Because the mill was designed for continuous operation, a
hydraulically operated horizontal-type two-strand belt wrapper initiates
coiling.
A single coil transfer car similar in design to those at the
entry side payoffs moves the completed coils from the mandrel to the coil
conveyor.
The chain-type coil conveyor is equipped with coil supporting
saddles and has an overall length of approximately 52 feet.
Two soluble-oil roll coolant and backing-bearing spray systems
were installed: one services the entry 2-high mill along with the first and
second Sendzimir stands; the other services the third and fourth Sendzimir
stands. The no. 1 system has a 50,000-gal receiving tank and 41,000-gal clean
tank; system no. 2 has capacities of 40,000 and 33,000 gal, respectively.
Filtration of the oil is by flat bed filters with system capacities of 23,000
and 29,000 gpm for systems no. 1 and 2, respectively. In total, the entire
system consists of two receiving tanks, two clean tanks, six filtering pumps,
six spray pumps, six bearing pumps and two flat-bed filters.
Lubrication of the backup bearings in the Sendzimir stands is
supplied by three oil mist lubrication units servicing each stand.
When the first wide Sendzimir mill went into operation in 1955,
the idea of putting ZR stands in tandem became apparent. Two accomplishments
made it possible to realize the idea: suitable welding of the ends of each strip
and the adoption of accumulators, and improvement of the electrical controls.

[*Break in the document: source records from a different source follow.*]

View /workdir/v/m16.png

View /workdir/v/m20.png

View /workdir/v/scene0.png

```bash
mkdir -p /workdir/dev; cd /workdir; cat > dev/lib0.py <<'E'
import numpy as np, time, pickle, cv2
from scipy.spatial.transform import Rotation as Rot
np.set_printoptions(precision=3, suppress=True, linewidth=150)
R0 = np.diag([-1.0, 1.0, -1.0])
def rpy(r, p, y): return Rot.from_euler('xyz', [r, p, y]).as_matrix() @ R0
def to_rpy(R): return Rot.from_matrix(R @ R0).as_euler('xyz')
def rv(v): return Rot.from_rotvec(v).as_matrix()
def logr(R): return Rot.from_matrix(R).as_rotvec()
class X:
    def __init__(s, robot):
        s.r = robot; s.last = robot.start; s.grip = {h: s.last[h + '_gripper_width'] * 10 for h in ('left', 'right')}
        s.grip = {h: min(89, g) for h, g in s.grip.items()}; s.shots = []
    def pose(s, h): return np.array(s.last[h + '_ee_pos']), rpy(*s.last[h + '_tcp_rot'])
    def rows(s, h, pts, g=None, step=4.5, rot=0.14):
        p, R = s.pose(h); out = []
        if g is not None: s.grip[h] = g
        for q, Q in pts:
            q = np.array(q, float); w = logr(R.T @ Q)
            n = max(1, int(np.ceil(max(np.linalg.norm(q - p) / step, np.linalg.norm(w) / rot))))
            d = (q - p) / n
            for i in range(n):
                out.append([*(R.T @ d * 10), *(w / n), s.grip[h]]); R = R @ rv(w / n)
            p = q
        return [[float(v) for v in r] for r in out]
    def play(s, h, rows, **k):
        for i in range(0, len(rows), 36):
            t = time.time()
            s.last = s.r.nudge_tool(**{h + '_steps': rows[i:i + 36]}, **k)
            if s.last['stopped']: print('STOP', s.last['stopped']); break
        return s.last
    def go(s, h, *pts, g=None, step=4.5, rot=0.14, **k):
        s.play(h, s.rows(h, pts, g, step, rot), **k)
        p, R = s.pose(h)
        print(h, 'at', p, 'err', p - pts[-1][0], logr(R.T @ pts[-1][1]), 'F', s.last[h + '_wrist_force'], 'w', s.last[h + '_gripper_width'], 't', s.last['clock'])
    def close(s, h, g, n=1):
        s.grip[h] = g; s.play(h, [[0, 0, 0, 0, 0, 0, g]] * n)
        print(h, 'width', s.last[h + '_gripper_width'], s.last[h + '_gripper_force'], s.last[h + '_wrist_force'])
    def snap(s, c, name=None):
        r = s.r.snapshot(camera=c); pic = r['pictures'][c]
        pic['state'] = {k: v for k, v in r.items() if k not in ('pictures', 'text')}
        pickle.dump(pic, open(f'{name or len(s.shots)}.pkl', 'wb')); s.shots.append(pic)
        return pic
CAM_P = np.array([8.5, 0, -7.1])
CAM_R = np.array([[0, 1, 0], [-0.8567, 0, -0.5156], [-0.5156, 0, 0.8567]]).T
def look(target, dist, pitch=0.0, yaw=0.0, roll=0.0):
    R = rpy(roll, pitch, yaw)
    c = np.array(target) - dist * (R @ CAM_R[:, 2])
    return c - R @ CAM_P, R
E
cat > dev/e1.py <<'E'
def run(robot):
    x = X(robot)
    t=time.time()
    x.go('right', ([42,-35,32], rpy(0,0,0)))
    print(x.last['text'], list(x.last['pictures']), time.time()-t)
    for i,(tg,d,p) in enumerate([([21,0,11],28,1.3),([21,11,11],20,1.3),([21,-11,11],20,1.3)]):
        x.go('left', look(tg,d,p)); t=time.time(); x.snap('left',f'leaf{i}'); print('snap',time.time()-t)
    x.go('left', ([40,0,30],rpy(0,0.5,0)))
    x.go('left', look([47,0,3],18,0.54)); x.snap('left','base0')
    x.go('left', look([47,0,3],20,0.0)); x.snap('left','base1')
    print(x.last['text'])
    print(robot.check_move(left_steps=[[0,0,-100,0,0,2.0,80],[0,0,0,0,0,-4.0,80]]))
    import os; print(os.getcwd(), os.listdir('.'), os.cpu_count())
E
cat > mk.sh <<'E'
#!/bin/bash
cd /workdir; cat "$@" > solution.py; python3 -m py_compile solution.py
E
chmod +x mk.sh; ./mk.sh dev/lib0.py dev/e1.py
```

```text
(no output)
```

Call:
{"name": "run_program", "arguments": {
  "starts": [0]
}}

In order to use small work rolls most effectively, especially
on materials that are difficult to roll, great tension is required. Under normal
circumstances, the tension provided by a tension reel is limited by the strength
of the reel. Greater tension can be obtained by using entry and exit 2-high
mills. Moreover, by installing a 2-high mill at the entry side, it is not
necessary to use pressure pads for back tension. This not only improves the
surface condition of the strip but eliminates time lost during the exchange of
pressure boards linings.
The second advantage is the improvement of production capacity,
which can be shown by comparing the installation cost of a reversing mill with
that of a 4-stand tandem. If one assumes that the installation cost of a
reversing mill is 1, then for a 4-stand tandem it is 2.4. However, the
production capacity of a 4-stand tandem mill is four times greater, i.e., the
production ratio is 4:1. Combining these ratios provides an increase in
production capacity, as compared with the initial cost of the equipment, of
1.67:1. The tandem mill needs only one winder for several mill stands, while a
reversing mill needs two sets of winders and motors for each stand.
Labor saving costs are also important. Instead of using three
full-time workers, which is required for a single reversing mill, the 4-stand
tandem requires seven full-time workers per shift. Considering the auxiliary
equipment, such as roll grinding, etc., the resulting actual labor productivity
will be 2:1.
The most remarkable merit of the continuous mill is its
production capacity. In order to take advantage of this high capacity, it is
very important that as many as possible mill stops be eliminated. In this way,
the change in gauge produced by the mill will be reduced. Second, single coils
of 50 tons or more, without welds, would be desirable.